Plenty of Massachusetts residents have been hurting because of the stock market meltdown (ask everyone in your office to check their 401(k)s at the same time, and the cries of anguish will be heard on the next block), but the state itself may be in the biggest trouble.

The latest MassINC policy brief, “Capital Gains: Avoiding Harm to the State Budget,” details how much state government relies on the capital gains tax (which applies to profits realized by selling stocks, as well as real estate and other capital assets):

Despite the known volatility of capital gains, the Commonwealth’s dependence on them has grown markedly since the beginning of the decade. At the same time, however, our preparedness for managing that volatility has declined. In 1999, Massachusetts was already one of the states most dependent on capital gains revenues, ranking 7th in the nation in the relative importance of capital gains for its state budget. By 2006, the importance of capital gains had grown. Massachusetts is now third most at risk among the 50 states if capital gains income declines. [Only Oregon and Connecticut are higher. – Ed.]

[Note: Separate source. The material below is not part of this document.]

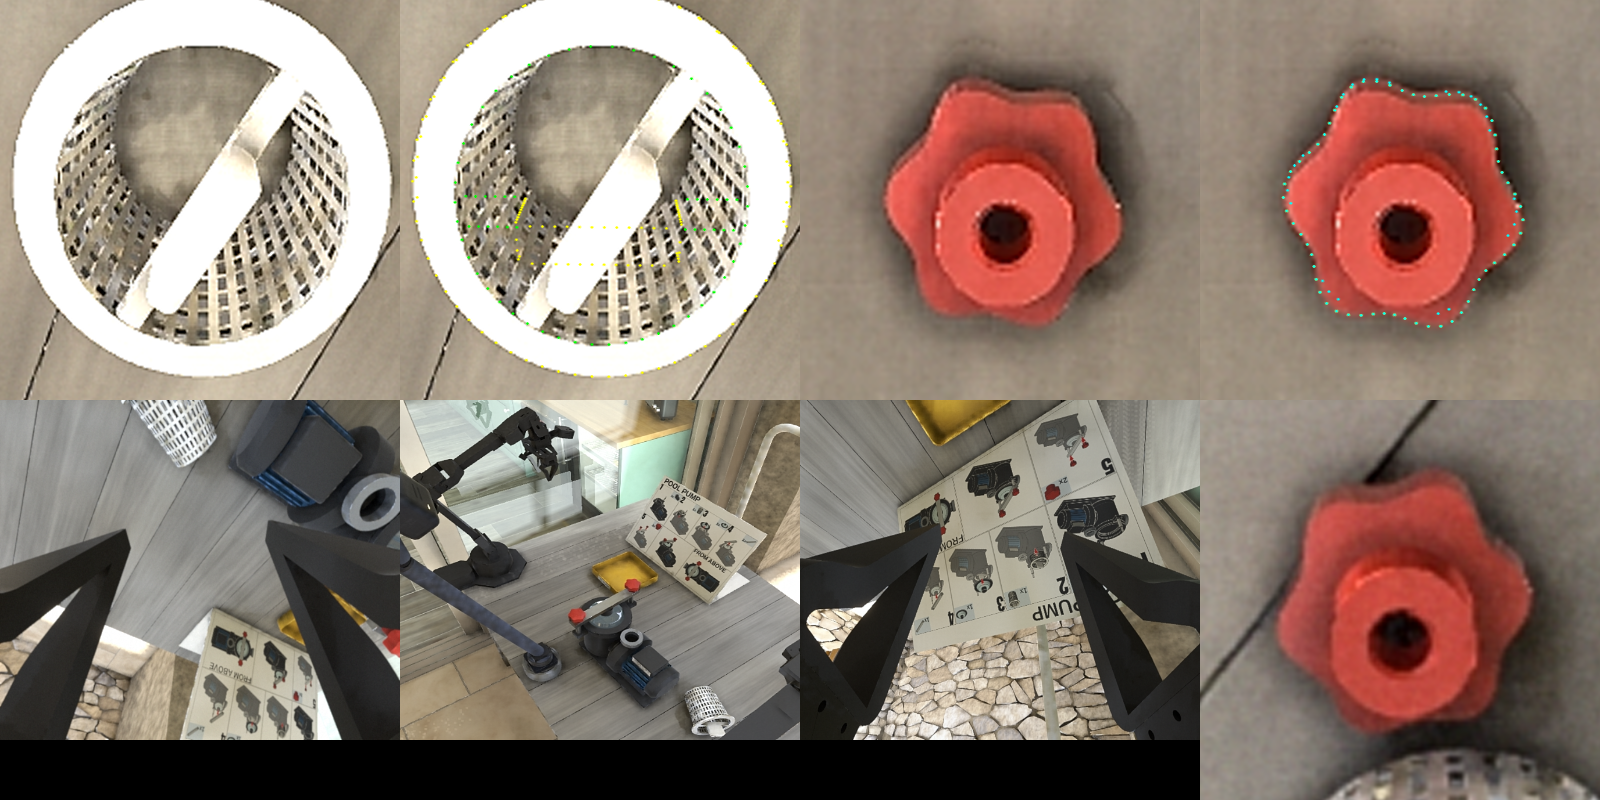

The state has been increasingly relying on capital gains income to fund ongoing spending, including new expenditures that have added considerably to the budget. From 2002 to 2006, capital gains were responsible for $1.2 billion or 54% of the state’s tax growth revenues. This year, roughly $1.5 billion of the budget was funded with expected capital gains receipts, much of which are now in jeopardy.

Today’s Boston Globe has an editorial (“The state’s binge-purge diet“) that calls for “sensible solutions to even out the jagged revenue” from the capital gains tax, but the newspaper opposes a broadening of the general sales tax (“the exemptions for food and nonluxury clothing items are what keeps the regressive sales tax from being even more of a burden on the poor”).